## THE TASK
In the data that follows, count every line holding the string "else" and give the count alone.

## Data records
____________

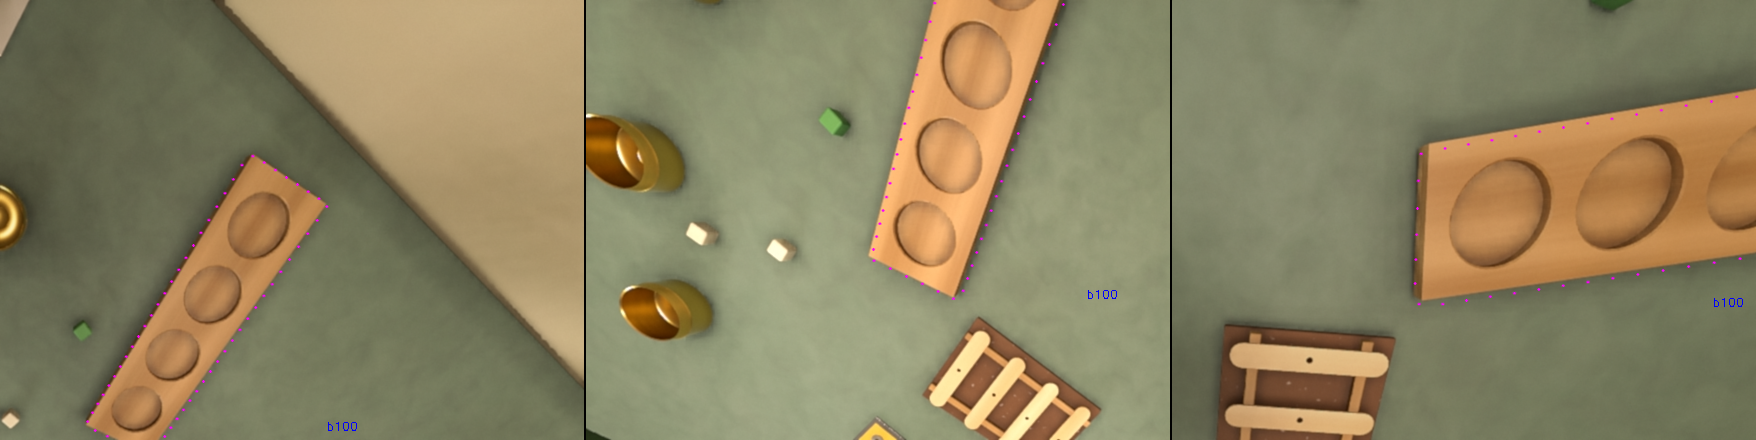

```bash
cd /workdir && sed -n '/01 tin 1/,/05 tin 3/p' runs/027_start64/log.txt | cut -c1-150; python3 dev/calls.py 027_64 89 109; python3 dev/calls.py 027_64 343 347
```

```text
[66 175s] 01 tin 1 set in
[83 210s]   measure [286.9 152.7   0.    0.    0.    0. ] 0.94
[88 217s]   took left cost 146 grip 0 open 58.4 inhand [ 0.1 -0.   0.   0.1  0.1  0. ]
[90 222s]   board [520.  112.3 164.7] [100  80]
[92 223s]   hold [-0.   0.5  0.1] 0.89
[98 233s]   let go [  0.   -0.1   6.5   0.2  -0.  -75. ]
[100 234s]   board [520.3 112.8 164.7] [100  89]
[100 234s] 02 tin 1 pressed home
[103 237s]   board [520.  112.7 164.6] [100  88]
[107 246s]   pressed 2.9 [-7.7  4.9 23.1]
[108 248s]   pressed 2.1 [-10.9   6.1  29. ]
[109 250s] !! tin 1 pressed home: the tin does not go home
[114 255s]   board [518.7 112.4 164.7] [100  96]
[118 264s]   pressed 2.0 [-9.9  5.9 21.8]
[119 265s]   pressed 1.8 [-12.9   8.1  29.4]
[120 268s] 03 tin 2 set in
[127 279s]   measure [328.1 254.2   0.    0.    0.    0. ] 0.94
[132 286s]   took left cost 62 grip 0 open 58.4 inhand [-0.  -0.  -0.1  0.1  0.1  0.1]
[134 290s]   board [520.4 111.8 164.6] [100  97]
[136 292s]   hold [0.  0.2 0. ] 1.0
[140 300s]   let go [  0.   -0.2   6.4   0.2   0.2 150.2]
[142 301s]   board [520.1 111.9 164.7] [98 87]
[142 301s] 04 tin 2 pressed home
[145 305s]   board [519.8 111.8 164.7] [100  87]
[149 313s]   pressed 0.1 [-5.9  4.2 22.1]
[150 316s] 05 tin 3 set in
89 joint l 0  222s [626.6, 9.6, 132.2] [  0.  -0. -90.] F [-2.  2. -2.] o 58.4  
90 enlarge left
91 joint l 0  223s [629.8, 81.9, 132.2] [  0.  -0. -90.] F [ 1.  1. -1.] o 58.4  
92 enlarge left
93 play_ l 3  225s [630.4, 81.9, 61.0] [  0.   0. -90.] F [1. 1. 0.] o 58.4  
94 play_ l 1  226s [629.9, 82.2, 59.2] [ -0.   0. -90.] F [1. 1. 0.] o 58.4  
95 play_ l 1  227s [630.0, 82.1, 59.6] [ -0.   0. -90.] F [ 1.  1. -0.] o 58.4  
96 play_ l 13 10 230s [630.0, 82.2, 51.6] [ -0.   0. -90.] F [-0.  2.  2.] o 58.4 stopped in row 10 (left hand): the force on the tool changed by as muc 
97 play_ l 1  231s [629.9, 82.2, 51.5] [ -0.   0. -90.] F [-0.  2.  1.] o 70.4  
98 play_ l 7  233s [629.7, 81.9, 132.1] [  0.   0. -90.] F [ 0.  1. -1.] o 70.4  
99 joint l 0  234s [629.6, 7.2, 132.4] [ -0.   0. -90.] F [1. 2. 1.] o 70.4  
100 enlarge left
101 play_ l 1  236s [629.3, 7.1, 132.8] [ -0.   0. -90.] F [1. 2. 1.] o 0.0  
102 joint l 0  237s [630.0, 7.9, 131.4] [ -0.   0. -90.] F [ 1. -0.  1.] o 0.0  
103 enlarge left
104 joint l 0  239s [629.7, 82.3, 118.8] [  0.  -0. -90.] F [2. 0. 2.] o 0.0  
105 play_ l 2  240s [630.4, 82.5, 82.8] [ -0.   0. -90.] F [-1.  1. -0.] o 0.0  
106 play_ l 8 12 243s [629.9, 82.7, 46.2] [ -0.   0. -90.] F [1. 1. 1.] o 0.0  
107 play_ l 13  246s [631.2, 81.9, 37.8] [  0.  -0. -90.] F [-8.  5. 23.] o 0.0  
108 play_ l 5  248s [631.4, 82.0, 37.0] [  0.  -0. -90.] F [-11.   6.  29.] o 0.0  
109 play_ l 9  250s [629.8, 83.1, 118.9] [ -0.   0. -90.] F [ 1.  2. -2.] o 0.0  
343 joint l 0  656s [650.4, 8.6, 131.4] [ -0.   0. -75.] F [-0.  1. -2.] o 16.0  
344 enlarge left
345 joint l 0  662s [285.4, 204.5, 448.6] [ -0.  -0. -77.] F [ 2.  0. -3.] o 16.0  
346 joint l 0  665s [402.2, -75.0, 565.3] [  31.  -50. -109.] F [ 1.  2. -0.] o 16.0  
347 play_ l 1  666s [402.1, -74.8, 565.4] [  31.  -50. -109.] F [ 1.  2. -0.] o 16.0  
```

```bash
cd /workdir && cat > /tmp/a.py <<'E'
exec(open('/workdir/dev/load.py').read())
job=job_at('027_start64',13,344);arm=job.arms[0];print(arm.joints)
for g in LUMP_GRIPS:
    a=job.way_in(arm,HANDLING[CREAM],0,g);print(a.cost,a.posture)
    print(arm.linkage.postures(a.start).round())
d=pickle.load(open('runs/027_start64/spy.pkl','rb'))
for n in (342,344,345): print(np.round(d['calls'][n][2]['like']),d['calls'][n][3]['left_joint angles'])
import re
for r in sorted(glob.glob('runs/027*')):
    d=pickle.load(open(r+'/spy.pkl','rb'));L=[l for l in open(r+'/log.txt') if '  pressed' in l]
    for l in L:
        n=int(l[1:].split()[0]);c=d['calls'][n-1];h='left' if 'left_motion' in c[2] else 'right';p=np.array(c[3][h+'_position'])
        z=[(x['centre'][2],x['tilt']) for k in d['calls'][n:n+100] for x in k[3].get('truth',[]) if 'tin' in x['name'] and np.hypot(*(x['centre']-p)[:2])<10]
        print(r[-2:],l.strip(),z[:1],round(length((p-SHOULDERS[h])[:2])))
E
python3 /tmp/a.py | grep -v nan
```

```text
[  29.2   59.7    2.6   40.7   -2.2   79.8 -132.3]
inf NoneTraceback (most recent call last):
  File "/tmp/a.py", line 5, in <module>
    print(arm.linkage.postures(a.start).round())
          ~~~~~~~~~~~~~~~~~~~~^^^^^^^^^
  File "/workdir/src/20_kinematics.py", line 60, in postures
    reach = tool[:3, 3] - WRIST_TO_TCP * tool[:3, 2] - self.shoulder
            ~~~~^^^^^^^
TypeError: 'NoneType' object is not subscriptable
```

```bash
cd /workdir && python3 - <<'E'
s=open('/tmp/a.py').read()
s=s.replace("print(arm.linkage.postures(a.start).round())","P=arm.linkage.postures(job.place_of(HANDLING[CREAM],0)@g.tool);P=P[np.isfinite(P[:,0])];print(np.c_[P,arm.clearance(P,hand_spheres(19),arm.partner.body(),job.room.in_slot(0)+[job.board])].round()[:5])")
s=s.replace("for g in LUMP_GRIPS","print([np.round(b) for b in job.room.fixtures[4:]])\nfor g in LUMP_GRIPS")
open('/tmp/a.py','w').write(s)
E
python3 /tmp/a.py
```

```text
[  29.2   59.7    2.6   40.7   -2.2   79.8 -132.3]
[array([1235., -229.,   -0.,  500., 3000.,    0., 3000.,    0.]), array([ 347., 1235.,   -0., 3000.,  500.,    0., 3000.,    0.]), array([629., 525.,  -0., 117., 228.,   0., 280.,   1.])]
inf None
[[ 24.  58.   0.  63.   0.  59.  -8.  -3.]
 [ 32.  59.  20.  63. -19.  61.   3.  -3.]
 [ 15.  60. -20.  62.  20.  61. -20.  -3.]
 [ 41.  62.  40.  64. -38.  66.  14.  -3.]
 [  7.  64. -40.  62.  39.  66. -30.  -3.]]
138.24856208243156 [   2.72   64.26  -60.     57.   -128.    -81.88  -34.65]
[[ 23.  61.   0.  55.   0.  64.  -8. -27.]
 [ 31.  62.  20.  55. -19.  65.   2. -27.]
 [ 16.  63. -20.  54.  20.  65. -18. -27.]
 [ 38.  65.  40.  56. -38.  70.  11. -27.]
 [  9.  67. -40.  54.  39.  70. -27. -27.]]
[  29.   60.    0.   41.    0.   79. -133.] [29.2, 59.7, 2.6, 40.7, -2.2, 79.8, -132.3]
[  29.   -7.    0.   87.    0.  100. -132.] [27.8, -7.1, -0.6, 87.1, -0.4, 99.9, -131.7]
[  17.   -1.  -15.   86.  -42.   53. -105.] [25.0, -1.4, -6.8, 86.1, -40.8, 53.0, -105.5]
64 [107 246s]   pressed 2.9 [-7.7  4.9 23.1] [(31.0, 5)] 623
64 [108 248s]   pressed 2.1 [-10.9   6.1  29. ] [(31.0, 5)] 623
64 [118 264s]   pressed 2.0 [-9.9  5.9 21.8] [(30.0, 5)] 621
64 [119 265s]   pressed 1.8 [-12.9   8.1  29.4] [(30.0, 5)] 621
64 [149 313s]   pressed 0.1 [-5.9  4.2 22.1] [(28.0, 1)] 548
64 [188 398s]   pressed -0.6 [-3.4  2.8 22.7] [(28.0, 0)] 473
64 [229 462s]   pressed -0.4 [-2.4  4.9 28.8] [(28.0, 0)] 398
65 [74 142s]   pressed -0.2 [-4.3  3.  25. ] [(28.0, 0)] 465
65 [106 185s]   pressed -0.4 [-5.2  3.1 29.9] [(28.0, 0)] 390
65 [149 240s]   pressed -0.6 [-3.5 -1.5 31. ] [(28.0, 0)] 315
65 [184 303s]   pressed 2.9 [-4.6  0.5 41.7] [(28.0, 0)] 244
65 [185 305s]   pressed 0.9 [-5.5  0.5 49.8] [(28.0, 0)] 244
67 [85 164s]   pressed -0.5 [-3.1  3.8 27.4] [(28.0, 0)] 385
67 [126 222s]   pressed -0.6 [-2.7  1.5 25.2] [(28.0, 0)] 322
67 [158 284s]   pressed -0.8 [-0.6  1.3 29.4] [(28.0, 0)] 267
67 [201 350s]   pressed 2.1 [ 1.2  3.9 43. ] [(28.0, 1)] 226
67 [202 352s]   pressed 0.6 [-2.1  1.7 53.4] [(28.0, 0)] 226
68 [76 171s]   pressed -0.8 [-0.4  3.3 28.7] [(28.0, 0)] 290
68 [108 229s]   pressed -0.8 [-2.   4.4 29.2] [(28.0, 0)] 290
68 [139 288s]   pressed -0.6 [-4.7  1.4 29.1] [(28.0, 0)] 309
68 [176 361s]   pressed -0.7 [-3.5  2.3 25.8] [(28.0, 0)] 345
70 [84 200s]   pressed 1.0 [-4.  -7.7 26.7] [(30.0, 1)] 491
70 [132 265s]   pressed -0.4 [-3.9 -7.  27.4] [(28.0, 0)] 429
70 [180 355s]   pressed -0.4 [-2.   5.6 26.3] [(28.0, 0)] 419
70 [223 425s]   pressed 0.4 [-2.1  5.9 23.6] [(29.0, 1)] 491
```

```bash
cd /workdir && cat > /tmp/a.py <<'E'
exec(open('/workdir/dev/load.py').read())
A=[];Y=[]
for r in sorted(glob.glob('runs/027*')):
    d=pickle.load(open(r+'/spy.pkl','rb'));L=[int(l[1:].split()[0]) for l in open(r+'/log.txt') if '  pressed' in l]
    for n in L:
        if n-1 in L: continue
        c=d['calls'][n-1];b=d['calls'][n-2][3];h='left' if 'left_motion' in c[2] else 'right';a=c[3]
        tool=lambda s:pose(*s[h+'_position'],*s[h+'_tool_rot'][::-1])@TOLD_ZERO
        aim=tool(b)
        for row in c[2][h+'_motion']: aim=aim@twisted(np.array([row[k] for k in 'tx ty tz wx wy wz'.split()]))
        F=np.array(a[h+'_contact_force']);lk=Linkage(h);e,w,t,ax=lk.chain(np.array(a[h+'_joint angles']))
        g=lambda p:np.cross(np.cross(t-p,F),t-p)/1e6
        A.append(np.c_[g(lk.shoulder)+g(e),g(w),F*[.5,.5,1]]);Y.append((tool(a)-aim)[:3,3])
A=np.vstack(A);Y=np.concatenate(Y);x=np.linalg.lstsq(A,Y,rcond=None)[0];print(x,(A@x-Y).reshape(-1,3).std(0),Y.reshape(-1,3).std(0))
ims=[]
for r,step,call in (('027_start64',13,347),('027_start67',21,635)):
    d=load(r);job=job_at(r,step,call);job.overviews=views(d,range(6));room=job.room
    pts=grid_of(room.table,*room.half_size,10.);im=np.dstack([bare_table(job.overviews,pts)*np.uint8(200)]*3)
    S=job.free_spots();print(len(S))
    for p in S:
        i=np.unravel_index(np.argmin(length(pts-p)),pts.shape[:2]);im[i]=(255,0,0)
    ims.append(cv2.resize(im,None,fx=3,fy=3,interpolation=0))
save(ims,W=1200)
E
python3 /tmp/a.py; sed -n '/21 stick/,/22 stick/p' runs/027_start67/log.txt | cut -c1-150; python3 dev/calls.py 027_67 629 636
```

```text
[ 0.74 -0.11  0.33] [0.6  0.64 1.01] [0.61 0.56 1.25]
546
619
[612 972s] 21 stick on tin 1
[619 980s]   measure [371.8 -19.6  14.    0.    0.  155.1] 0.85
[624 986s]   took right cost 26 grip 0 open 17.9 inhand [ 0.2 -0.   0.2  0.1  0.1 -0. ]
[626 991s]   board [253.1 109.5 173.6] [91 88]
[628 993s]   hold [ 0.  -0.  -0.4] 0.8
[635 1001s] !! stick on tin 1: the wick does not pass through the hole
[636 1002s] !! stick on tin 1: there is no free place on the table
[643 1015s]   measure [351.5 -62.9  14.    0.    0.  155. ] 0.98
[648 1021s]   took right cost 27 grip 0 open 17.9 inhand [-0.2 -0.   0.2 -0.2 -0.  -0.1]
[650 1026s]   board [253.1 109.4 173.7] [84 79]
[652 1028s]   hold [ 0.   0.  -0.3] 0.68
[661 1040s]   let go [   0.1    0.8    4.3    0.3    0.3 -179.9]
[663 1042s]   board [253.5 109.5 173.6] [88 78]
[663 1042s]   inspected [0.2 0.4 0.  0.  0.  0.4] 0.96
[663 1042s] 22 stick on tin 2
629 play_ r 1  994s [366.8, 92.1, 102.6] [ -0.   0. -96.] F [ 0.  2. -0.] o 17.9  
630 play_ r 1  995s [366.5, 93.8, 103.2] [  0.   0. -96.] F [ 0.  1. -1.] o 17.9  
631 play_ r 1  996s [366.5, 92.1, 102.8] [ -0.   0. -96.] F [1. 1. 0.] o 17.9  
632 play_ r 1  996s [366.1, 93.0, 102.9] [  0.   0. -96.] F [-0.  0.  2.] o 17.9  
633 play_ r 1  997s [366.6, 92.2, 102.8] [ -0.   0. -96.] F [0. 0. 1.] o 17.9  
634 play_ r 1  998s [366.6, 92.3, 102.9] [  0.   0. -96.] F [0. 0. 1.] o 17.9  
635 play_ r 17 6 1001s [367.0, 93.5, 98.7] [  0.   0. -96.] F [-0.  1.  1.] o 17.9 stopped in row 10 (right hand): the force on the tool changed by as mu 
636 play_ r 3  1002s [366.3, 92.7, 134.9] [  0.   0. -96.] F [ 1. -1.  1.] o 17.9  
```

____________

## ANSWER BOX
2